Was können Frauen tun, um sich gegen Gewalt zu schützen?
Einen tatsächlich wirksamen Schutz gibt es nicht, da Frauen keinen Einfluss darauf haben, ob sie angegriffen werden. Auch lässt sich im Falle eines Angriffs nicht vorhersagen, ob überhaupt Möglichkeiten der Gegenwehr zur Verfügung stehen. In einer Bedrohungssituation reagiert jeder Mensch anders, wir können vor Schreck gleichsam erstarren und die häufig empfohlene lautstarke Gegenwehr ist nicht möglich. Im Falle von Gefahr gilt auch bei Häuslicher Gewalt, die Polizei zu benachrichtigen.
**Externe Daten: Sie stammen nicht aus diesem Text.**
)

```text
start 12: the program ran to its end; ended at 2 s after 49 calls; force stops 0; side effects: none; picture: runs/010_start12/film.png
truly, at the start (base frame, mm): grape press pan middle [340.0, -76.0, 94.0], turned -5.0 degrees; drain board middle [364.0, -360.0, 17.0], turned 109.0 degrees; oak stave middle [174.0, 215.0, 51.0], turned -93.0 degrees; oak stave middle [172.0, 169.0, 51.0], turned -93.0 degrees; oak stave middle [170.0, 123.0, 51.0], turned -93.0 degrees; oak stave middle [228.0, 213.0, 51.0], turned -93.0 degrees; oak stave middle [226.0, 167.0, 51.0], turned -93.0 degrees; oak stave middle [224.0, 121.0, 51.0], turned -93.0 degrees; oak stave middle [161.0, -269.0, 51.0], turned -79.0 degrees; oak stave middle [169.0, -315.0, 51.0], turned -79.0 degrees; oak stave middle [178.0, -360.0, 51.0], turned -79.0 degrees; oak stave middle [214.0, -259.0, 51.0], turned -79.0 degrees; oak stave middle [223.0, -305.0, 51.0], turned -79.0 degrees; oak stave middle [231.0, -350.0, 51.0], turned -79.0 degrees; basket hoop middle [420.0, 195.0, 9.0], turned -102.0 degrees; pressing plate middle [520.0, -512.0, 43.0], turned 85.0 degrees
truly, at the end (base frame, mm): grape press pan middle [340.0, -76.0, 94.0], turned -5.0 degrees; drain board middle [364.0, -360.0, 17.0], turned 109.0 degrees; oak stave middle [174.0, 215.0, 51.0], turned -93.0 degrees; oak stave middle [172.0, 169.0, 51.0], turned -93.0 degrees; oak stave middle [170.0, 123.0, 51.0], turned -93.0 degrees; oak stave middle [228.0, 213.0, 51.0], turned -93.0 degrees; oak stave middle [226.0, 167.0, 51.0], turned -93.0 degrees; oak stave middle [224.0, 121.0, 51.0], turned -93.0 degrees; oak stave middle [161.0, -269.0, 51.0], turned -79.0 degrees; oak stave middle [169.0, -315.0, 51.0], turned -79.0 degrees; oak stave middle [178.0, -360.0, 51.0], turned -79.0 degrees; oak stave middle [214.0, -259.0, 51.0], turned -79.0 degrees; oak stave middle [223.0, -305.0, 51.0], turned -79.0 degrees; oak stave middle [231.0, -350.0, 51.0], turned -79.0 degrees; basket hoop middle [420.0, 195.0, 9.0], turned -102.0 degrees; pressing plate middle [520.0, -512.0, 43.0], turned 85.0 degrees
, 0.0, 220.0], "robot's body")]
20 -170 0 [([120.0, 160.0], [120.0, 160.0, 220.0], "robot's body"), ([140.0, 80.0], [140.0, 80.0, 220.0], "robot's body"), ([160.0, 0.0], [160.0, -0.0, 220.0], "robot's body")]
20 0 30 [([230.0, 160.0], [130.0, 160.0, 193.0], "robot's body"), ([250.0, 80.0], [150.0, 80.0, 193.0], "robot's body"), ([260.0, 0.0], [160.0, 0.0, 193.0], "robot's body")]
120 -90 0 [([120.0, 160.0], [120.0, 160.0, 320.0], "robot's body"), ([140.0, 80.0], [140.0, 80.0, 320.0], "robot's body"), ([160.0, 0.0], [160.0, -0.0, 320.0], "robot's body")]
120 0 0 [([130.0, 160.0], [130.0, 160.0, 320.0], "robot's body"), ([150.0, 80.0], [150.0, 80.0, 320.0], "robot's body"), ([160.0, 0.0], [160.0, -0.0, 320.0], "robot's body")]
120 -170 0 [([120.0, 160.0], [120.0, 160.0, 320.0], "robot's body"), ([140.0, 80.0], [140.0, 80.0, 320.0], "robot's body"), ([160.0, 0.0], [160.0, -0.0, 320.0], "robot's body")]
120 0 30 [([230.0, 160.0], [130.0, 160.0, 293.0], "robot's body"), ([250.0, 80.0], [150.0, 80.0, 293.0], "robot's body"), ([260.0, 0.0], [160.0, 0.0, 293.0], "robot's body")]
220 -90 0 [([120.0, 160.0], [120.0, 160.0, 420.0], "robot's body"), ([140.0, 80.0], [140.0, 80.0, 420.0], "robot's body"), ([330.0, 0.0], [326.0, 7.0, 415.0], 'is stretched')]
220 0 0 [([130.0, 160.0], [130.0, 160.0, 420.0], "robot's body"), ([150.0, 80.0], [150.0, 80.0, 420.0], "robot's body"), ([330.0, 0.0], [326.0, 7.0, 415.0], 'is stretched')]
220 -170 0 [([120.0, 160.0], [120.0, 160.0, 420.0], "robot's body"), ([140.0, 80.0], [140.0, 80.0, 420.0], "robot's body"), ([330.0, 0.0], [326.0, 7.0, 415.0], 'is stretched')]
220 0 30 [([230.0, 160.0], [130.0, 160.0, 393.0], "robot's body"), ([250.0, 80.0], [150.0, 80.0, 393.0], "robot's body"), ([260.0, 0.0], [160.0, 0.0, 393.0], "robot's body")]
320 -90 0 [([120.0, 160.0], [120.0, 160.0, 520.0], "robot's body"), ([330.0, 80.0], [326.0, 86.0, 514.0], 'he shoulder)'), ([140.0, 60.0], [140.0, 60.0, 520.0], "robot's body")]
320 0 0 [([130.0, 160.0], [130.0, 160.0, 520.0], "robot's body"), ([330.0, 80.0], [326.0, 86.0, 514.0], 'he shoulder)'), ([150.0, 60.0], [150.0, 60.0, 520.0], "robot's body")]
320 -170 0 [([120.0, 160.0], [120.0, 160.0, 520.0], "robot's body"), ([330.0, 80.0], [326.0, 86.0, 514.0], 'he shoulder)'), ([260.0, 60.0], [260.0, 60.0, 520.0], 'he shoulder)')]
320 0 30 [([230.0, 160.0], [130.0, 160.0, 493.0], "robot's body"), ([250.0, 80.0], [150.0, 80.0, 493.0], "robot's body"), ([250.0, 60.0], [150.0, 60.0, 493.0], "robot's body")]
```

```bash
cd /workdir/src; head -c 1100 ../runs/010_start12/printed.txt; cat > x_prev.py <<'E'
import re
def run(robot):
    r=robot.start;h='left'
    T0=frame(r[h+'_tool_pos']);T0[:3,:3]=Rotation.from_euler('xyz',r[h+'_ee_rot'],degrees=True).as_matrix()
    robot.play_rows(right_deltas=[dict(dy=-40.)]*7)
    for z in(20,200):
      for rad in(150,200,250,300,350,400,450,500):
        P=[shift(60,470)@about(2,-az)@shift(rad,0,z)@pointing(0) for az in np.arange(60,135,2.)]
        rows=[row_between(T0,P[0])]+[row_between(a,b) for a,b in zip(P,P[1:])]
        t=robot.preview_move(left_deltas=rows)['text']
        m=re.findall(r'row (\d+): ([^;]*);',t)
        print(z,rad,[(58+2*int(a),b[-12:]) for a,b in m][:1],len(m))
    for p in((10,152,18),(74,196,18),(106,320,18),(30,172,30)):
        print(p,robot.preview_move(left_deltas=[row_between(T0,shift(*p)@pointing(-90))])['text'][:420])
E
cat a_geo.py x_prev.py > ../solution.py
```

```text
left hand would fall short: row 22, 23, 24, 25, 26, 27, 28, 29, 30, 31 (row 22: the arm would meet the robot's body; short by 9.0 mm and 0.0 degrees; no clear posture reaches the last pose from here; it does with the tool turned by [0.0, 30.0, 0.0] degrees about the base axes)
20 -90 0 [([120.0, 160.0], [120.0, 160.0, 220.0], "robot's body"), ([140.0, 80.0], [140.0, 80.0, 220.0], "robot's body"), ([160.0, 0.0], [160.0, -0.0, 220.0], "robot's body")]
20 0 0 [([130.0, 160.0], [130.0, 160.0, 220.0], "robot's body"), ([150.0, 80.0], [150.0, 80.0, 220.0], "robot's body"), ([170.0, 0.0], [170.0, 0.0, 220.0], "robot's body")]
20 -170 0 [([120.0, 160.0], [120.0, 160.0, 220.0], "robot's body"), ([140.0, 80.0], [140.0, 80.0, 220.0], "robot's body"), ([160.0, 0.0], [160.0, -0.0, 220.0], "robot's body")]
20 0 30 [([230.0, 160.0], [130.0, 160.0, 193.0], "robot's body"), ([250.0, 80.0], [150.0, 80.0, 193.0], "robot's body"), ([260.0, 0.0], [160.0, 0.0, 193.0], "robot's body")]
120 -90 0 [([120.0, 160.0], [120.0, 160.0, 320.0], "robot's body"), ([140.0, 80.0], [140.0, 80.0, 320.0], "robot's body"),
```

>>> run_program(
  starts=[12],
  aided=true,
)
Beratung und Unterstützung finden Frauen in der Beratungsstelle und einen sicheren Ort im Frauenhaus.
Wie viele Frauen haben sich im Jahr 2015 hilfesuchend an Sie gewandt, und welche Themen waren dabei die Schwerpunkte?
Im Jahr 2015 haben sich über 500 Frauen an die Frauenberatungsstelle gewandt. Schwerpunkte waren die Themen Gewalt und Probleme in der Partnerschaft, aber auch Themen wie soziale Sicherung, psychische und physische Erkrankung, Ess-Störungen und weitere.